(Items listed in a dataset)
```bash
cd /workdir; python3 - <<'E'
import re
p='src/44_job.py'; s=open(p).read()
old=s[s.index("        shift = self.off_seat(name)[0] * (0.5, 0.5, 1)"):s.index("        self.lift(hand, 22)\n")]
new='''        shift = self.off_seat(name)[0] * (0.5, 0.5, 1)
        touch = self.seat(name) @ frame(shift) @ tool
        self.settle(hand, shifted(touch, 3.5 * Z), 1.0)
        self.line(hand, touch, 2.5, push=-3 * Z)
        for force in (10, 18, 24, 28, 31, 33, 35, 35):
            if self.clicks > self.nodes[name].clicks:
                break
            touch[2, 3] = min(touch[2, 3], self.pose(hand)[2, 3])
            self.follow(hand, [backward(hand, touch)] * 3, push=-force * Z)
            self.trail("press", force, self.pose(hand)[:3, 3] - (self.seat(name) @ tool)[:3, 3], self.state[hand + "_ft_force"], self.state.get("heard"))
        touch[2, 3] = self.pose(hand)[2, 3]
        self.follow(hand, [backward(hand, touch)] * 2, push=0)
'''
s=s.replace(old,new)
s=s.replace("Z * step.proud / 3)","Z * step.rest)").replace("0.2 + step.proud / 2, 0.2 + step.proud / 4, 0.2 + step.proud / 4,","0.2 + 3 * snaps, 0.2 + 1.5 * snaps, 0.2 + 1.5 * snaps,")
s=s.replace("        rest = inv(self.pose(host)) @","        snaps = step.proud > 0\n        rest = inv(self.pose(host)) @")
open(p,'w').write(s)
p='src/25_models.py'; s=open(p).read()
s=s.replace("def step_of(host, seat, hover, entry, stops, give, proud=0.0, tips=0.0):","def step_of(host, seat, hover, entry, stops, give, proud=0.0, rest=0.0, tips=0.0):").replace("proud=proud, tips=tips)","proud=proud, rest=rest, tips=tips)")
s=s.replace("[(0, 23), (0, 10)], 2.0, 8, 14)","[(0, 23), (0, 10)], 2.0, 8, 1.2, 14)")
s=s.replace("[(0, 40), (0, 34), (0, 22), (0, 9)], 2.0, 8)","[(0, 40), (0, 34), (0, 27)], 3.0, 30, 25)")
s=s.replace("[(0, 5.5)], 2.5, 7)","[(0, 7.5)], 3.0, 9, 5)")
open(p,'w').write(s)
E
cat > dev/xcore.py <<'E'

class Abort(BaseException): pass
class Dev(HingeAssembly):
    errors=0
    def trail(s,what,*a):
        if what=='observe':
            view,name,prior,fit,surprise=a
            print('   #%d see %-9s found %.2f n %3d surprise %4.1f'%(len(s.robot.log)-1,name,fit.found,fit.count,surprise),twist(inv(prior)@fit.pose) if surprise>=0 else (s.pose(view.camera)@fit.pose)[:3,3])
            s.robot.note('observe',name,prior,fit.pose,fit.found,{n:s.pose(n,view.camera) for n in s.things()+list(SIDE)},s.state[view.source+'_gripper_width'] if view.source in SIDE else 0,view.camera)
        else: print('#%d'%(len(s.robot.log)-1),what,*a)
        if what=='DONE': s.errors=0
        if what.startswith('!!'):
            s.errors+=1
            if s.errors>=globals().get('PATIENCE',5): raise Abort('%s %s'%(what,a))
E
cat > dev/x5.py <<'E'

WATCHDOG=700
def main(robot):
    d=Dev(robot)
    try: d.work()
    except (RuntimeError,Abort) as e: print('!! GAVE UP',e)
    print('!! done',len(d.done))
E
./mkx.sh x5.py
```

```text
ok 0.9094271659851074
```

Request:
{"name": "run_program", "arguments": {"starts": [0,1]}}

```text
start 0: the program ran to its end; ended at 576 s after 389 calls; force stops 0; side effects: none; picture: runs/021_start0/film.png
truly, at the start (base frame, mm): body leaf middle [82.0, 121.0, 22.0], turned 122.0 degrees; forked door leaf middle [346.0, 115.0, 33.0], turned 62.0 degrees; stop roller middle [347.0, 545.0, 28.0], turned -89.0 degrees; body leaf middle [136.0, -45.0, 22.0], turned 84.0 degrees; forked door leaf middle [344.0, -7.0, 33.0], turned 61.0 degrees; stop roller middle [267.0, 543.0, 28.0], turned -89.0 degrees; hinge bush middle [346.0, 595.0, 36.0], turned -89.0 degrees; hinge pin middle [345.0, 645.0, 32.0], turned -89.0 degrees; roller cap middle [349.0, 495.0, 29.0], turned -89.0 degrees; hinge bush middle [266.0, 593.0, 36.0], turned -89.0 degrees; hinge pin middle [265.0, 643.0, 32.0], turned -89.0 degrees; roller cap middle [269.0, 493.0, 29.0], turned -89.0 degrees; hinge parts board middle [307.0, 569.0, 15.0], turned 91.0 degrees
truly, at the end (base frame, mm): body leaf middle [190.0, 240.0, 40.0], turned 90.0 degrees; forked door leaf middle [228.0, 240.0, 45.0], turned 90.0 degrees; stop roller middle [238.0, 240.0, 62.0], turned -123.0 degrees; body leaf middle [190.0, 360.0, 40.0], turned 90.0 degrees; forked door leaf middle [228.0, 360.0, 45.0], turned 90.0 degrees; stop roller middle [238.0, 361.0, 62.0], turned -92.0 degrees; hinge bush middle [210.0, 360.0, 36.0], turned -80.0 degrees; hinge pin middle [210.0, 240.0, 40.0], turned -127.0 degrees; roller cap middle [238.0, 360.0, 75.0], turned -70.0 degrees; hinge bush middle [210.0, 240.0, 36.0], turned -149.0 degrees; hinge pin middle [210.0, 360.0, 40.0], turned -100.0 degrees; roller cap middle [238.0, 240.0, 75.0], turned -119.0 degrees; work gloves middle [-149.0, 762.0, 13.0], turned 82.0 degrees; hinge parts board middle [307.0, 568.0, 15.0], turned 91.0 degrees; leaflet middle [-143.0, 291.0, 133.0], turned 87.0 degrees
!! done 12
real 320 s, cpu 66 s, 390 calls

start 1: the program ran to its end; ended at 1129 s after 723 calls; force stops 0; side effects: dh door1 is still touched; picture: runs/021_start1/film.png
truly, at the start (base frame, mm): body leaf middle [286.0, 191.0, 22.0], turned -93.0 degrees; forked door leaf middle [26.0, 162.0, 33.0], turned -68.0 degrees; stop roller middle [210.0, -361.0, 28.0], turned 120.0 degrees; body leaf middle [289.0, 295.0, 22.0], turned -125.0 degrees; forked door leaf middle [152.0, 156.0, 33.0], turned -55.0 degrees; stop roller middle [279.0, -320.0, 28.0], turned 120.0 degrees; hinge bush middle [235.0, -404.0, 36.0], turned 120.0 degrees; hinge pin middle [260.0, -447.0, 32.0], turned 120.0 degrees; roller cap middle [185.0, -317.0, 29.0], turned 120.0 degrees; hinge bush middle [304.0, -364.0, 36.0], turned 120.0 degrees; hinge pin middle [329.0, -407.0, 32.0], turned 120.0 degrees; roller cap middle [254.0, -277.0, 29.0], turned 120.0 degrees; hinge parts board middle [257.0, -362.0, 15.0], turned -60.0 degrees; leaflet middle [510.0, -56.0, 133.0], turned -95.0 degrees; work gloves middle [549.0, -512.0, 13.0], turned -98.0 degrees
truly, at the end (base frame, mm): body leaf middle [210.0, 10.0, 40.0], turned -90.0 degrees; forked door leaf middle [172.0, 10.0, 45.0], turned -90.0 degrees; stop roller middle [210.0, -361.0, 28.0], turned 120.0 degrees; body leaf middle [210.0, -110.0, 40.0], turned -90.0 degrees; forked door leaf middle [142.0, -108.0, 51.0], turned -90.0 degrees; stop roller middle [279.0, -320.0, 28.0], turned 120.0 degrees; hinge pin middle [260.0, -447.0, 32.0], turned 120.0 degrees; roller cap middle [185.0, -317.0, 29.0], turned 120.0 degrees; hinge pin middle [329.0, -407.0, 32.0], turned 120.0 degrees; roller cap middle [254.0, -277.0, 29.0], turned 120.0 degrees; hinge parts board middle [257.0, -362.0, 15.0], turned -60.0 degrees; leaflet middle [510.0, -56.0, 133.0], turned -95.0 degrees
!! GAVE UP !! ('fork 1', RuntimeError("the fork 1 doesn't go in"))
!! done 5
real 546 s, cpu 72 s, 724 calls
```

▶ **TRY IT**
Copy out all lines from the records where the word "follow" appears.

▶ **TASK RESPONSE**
            self.follow(hand, [backward(hand, touch)] * 3, push=-force * Z)
        self.follow(hand, [backward(hand, touch)] * 2, push=0)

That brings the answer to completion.